Михайловский театр закрыл свой оперный сезон двумя концертными исполнениями "Кармен" Бизе. Под управлением одного и того же маэстро — Василия Петренко, теперь уже главного приглашенного дирижера театра, — знаменитая опера прозвучала, по сути, в двух очень непохожих трактовках. Их сравнивает СЕРГЕЙ ХОДНЕВ.
Для начала — певиц на титульную роль было две, австралийка Кэйтлин Халкап и израильтянка Ринат Шахам, и самый поверхностный контраст задавался различием между ними: если не вода и пламень, то близко к тому. Исполнительские составы в целом тоже вышли неравнозначными: первый, пожалуй, послабее, второй более ровный и более собранный в ансамблевом смысле, но чтобы это само по себе определяло общее настроение от оперы — вряд ли. Разница и на слух, и на взгляд (если учитывать, что певшие наизусть артисты имели полную возможность вдоволь поиграть) получалась скорее смысловой.

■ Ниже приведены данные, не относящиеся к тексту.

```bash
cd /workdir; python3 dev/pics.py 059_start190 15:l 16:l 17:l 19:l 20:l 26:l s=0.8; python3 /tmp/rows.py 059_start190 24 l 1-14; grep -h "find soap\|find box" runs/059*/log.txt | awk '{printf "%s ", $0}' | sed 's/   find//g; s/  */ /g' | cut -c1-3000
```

У Кэйтлин Халкап резко не похожий на обычные представления о "карменистых" меццо голос — не совсем идеальной красоты, но пикантный и странным образом трогающий чем-то помимо гибкости и барочного изящества. Породой, может быть, — и еще сдержанностью вкуса, которую сознательно показывала певица. Собственно, и центральными-то номерами партии у нее получились не хабанера или там цыганская песня, а сегедилья и ария из третьего акта, вокальное обаяние которых было в мягких степенных легато, а вот психологическое — в звенящем ощущении уязвимости, хрупкости, надлома. Не андалусская гитана, а скорее уж сложно чувствующая кастильская дама.
Оказывается, что такая Кармен тоже влечет, и броская светотень музыки Бизе приобретает совсем иное достоинство, если все это не про первобытные в своей непосредственности страсти, а про душевные материи, лежащие на другой, по-своему более тревожной глубине, и банальная история соблазнения оборачивается изощренной арт-хаусной драмой. Но это в принципе. На поверку же созданному Кэйтлин Халкап характеру, сколь угодно занимательному, все-таки недоставало цельности, и вдобавок среди остальных певцов эти затейливые игры оставались почти без поддержки (если не считать общего для двух составов Эскамильо в исполнении роскошного бас-баритона Александра Виноградова, к сожалению, мало выступающего в России): дон Хосе в понуром и неточном исполнении Ахмеда Агади в поддержку не очень годился. Зато скорее на стороне главной солистки оказывался Василий Петренко, показавший в этот раз с оркестром необычайно деликатную и кропотливую работу, в которой мастерски найденные полутона были в содержательном смысле часто важнее, чем лобовые эффекты. И те парадоксы, которые написал об этой музыке Ницше: "Она приближается легко, гибко, с учтивостью; она любезна, она не вгоняет в пот", — редко когда казались настолько буквальными.
А следующим вечером все поменялось. Ринат Шахам часто называют "прирожденной Кармен", и хоть это несколько затертая похвала, тем более громовое впечатление произвело то, с каким жаром и с какой властностью певица демонстрировала эту самую прирожденность в этот раз. Тут уж никакой искусственности, никаких интеллектуальных надстроек — та самая архетипическая Кармен, грозная, как полки со знаменами. Но тут и голос с его исключительными объемом и красками, и даже сама физика сценического поведения с такой природной точностью заполняют контуры и партии, и роли, что места чему-то надуманному или утрированному не остается. Ту грань, где заканчивается образ Мериме — Бизе и начинается страстное кривляние, Ринат Шахам не перестает чувствовать, хотя и играла она в этот вечер, казалось бы, с едва ли не преувеличенным самозабвением. Да еще и вызывала на это же партнеров, в общем-то державшихся на уровне: с превосходными Хосе (Дмитрий Головнин) и Микаэлой (Татьяна Рягузова) этому составу очень повезло. Как следствие, по зашкаливающему вольтажу импровизированных мизансцен событие оставило, кажется, позади все возможные оперно-концертные аналоги из недавних. Естественно, с полного одобрения дирижера, у которого в этот раз оркестр, игравший как будто бы al fresco, набирал почти веристскую глубину рельефа.